This era of low interest rates makes finding good income very difficult.
The Australian share market is a great way to generate that income. Dividends and distributions are much more reliable than share price movements, which is why I think income shouldn't be underestimated. Throw in the franking credits and there are some great options out there.
Here are four I'd consider:
WAM Capital Limited (ASX: WAM)
WAM Capital is one of the largest listed investment companies on the ASX. Its sole purpose is to invest in undervalued growth companies for shareholders. It then pays out a lot of the profit as a growing dividend.

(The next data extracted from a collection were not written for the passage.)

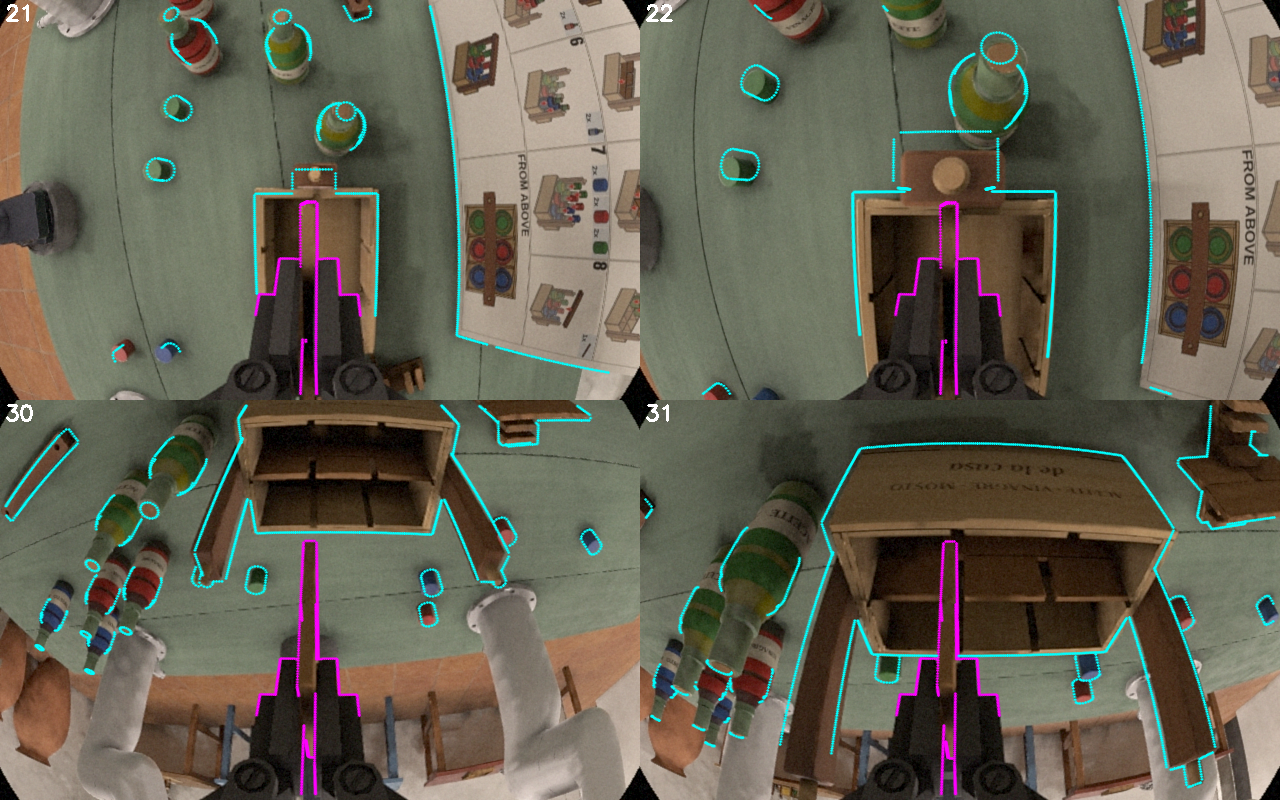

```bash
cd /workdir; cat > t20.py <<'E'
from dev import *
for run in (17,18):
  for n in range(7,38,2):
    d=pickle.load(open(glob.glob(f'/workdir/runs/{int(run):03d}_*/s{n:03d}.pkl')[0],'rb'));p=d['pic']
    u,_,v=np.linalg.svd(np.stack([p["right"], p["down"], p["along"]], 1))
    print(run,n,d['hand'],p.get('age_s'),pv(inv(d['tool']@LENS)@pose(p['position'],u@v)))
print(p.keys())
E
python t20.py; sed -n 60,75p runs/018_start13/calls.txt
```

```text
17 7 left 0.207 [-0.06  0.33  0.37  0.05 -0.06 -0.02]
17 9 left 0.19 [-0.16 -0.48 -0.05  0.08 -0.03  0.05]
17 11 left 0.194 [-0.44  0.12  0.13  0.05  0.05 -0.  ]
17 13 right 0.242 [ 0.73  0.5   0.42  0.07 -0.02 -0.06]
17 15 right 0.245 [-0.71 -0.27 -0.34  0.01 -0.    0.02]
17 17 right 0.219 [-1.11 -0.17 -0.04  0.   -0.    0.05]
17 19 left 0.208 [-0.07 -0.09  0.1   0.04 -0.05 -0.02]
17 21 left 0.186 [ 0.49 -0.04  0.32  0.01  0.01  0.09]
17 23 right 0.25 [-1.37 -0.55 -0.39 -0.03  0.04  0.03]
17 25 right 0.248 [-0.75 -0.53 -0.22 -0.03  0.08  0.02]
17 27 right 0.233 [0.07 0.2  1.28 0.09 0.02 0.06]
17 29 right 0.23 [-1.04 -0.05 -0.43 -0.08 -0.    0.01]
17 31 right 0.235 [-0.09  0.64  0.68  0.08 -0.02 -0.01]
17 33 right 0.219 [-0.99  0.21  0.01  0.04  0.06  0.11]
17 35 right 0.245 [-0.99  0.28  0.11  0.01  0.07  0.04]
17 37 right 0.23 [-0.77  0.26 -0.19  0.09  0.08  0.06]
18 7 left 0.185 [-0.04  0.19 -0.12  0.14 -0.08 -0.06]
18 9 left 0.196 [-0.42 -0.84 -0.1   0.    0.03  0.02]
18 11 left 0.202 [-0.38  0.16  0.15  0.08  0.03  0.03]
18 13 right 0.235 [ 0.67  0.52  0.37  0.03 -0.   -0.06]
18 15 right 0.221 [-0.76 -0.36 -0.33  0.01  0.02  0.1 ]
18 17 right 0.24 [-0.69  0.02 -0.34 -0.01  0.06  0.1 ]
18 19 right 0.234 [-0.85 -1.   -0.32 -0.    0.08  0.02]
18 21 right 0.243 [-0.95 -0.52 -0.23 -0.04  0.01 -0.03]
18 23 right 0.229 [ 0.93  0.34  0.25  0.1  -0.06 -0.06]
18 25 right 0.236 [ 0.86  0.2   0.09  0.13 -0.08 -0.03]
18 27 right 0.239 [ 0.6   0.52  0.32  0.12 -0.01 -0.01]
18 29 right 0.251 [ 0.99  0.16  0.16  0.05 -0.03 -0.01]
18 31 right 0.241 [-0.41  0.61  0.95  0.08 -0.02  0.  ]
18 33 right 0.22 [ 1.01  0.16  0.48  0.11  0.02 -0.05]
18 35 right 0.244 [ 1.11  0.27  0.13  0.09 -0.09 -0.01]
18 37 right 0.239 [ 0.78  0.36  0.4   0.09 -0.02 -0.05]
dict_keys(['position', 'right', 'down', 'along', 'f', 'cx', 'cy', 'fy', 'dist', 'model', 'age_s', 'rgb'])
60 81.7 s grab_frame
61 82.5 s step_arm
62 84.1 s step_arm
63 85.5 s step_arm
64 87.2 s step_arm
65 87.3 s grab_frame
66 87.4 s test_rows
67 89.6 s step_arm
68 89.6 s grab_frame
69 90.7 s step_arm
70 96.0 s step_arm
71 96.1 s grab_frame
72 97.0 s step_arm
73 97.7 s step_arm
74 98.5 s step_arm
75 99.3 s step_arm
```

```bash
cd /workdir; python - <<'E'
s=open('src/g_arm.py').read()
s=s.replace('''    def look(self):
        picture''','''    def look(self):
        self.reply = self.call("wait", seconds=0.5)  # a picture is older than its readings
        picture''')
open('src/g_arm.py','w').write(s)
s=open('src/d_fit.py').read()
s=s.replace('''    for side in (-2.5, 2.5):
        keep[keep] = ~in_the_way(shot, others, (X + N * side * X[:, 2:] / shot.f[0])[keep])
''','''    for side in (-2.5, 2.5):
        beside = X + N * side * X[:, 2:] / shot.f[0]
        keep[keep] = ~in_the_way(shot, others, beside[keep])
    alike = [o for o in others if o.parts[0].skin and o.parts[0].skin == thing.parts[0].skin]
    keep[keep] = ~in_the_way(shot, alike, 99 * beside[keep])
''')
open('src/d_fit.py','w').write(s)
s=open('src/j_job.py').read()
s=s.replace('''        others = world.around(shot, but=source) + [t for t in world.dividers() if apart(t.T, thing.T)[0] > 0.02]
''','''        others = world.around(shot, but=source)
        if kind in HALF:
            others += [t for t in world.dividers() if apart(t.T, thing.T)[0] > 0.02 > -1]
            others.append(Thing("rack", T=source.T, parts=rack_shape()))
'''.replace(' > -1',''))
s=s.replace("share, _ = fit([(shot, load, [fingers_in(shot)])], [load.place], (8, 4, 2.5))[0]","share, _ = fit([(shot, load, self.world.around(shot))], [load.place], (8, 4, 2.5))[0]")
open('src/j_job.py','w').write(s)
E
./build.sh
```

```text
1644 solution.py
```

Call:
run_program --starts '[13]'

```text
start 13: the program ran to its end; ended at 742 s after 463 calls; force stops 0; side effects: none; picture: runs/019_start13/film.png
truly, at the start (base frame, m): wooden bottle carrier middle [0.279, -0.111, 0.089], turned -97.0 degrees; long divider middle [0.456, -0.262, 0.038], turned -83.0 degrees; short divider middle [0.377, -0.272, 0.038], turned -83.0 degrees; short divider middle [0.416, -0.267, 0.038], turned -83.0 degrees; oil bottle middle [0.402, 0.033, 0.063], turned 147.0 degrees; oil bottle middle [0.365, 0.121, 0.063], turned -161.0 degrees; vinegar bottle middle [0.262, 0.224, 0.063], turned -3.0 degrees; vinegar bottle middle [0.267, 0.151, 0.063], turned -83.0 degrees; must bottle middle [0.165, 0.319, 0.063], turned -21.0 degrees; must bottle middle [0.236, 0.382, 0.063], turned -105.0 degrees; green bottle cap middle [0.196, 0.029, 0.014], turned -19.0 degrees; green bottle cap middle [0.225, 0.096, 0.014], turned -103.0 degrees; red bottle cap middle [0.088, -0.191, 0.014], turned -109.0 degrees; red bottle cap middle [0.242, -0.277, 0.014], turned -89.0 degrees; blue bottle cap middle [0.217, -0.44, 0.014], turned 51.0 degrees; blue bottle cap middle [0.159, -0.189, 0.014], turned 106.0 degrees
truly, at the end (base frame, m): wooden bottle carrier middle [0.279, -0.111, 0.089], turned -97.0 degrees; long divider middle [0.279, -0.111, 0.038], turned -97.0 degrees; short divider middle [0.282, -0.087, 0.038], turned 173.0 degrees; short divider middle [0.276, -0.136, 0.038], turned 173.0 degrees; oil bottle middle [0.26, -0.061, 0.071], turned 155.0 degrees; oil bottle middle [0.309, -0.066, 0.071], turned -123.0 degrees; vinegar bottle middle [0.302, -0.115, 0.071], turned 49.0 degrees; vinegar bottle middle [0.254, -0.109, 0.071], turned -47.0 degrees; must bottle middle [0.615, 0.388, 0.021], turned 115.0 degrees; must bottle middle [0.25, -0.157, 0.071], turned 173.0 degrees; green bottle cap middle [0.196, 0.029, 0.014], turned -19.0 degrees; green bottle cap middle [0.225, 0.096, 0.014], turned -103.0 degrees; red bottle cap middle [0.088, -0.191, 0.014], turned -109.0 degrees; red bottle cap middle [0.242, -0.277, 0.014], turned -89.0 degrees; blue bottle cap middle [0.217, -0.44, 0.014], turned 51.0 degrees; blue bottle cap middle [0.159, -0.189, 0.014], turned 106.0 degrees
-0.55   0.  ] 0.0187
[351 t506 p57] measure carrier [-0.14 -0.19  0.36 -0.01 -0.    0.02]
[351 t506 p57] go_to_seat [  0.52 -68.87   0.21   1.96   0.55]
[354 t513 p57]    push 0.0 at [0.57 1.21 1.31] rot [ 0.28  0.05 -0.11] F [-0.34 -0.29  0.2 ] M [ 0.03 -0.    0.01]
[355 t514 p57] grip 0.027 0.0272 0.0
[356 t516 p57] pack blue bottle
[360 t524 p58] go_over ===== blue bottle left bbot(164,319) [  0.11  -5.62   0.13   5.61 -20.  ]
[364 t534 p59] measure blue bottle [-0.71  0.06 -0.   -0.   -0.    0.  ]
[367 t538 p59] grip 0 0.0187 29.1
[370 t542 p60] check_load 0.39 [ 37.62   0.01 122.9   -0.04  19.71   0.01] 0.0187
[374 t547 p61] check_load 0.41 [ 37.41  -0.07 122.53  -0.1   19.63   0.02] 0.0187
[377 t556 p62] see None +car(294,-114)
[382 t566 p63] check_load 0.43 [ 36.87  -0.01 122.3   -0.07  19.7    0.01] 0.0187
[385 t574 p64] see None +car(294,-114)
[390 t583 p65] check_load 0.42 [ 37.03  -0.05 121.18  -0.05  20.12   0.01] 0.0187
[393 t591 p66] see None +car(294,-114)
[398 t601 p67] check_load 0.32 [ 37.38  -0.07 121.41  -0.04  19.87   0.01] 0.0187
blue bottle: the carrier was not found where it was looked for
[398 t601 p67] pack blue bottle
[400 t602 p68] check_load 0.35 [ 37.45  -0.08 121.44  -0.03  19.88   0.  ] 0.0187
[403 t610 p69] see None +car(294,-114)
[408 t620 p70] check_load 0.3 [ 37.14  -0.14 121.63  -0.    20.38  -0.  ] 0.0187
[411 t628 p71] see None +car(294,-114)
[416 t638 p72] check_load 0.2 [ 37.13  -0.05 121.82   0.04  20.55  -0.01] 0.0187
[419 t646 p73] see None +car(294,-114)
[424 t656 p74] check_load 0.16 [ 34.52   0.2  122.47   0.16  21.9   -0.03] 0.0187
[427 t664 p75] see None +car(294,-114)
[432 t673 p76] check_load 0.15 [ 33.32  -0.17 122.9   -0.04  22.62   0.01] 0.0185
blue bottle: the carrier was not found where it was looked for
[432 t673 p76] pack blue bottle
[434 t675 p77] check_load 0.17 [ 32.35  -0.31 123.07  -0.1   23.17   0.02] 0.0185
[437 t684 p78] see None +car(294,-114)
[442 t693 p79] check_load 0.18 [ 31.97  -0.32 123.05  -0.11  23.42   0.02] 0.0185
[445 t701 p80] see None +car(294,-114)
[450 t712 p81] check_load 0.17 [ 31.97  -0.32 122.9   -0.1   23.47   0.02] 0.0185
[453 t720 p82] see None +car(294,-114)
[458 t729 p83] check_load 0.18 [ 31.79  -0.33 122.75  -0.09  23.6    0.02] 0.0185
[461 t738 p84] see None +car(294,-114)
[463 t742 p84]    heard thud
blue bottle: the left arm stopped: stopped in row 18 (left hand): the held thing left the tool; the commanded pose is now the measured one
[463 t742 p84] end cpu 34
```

The investment team have a strong track record and there's a good chance the outperformance will continue. WAM Capital is trading with a fully franked dividend yield of 6.08%.
Medibank Private Ltd (ASX: MPL)
Medibank is the biggest private health insurer in Australia. Management are implementing a number of strategies to reduce costs and increase revenue.
It's hard to say what will happen in the short-term with the private health insurance industry but it should be a growth sector in the long-term thanks to the ageing demographics and rising population.
Medibank has a fully franked dividend yield of 3.93%.
Rural Funds Group (ASX: RFF)
Rural Funds is one of the fastest growing real estate investment trusts on the ASX. It purely invests in agricultural property and has a good mix of farm types including almonds, macadamias, vineyards, cattle, poultry and cotton.
The diversified property portfolio and growing income makes Rural Funds a good income choice in my opinion. It currently has a distribution yield of 4.62%.
Telstra Corporation Ltd (ASX: TLS)
This is a bit of a left field choice considering all of the negativity surrounding the business and my own scepticism of Telstra.
However, Telstra's share price reduction makes it more attractive and increases the potential dividend yield. It's important to be aware that management are decreasing the dividend and the payout ratio, but I think is a good forward-thinking decision.
Management are acknowledging the problems and are going to focus on turning Telstra into a technology stock, which should be good for long-term growth.
Based on the new annual dividend guidance of 22 cents per share, it's trading on a forward fully franked yield of 5.99%.
Foolish takeaway
I think WAM Capital and Rural Funds are great long-term choices for income.
Telstra could actually be a good choice at the current price as long as management can start sustainably growing earnings per share in a few years time.